Well...if you know there is only one frequency then you can do some math to figure it out, but as soon as you might be describing a mix of frequencies you suddenly, again, potentially don't have enough information.

That lack of information manifests in a few ways. The exact math (Shannon's theorems?) suggests some things, but the language involved mismatches with human perception sufficiently that people get burned trying to apply it too directly. E.g., a bass beat with a bit of clock skew is very different from a bass beat as far as a careless decomposition is concerned, but it's likely not observable by a human listener.

Not being localized in time means* you look at longer horizons, considering more and more of those interactions.
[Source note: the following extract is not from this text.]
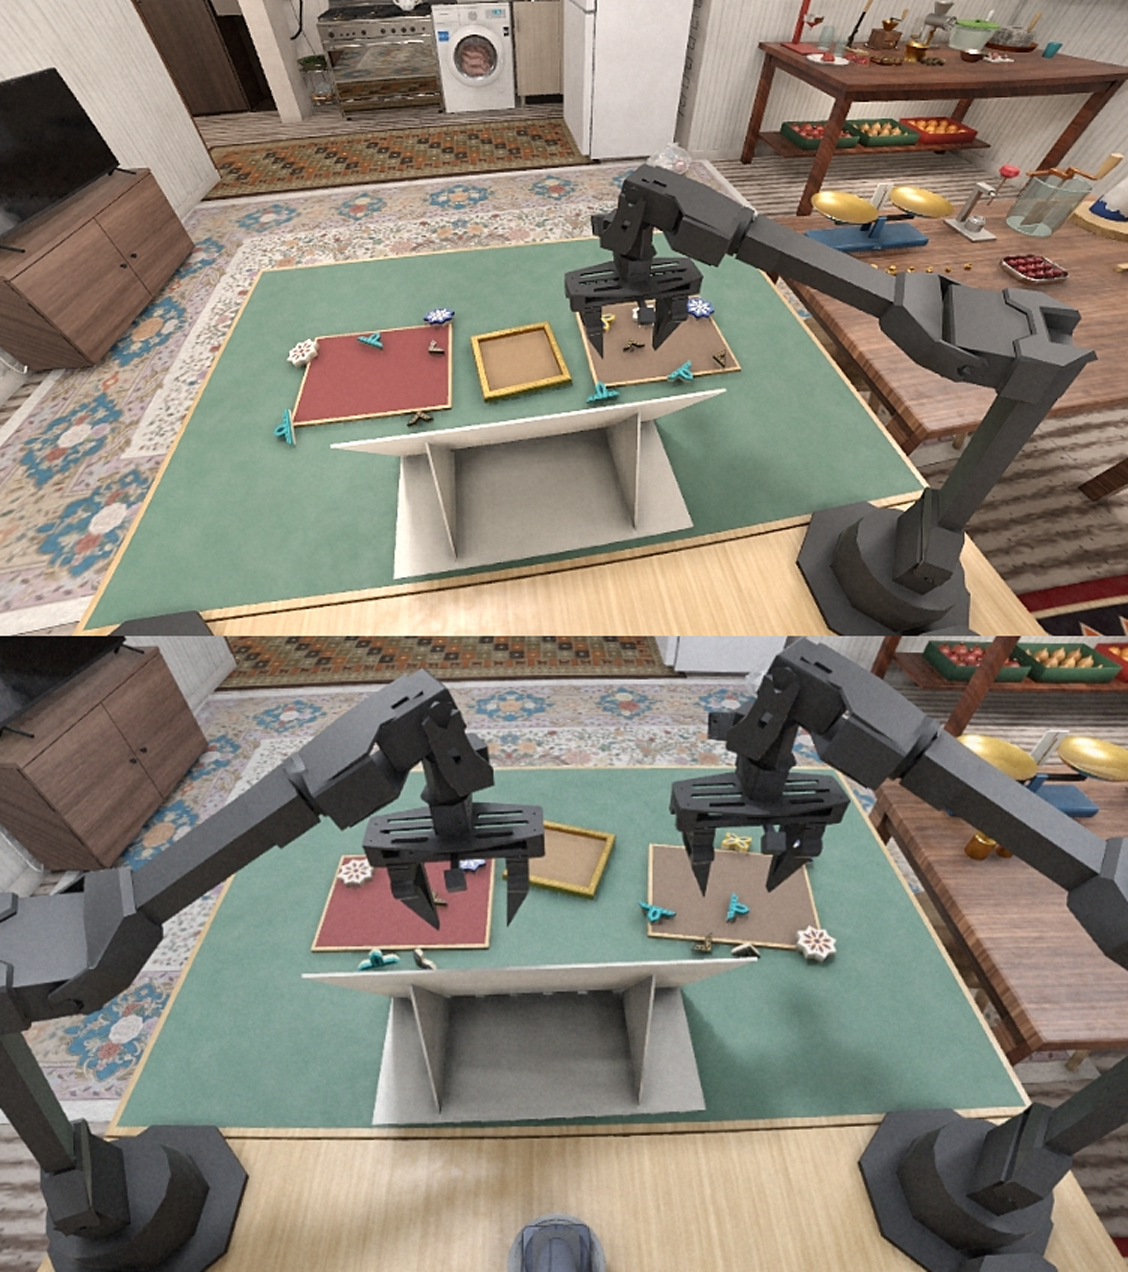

Instead of the beat of a 4/4 song meaning that the frequency changes at discrete intervals, it means that there's a larger, over-arching pattern capturing "the frequency distribution" of the entire song.

*Truly time-nonlocalized sound is of course impossible, so I'm giving some reasonable interpretation.

The 50-cycle hum of the transformer outside your house. Tinnitus. The ≈15kHz horizontal scanning frequency whine of a CRT TV you used to be able to hear when you were a kid.

Of course, none of these are completely nonlocalized in time. Sooner or later there will be a blackout and the transformer will go silent. But it's a lot less localized than the chirp of a bird.

Means that it is a broad spectrum signal.

Imagine the dissonant sound of hitting a trashcan.

Now imagine the sound of pressing down all 88 keys on a piano simultaneously.

Do they sound similar in your head?

The localization is located at where the phase of all frequency components are aligned coherently construct into a pulse, while further down in time their phases are misaligned and cancel each other out.

A continuous sinusoidal sound, I guess?

Not sure about that; I'd guess that vibration-sensing organs first evolved to sense disturbances (in water, on seafloor, later on dry ground and in air) caused by movement, whether of a predator, prey, or a potential mate. Intentional vocalizations for signalling purposes then evolved to utilize the existing modality.

Ears arose long before speech did. They evolved in response to changes in the environment, e.g., the existence of speech.

Are you saying your parent post was an AI summary? There is original speculation at the end and it didn’t come off that way to me.

It's not height, but vocal cord length and thickness. Longer vocal cords (induced by testosterone during puberty) vibrate more slowly, with a lower frequency/pitch.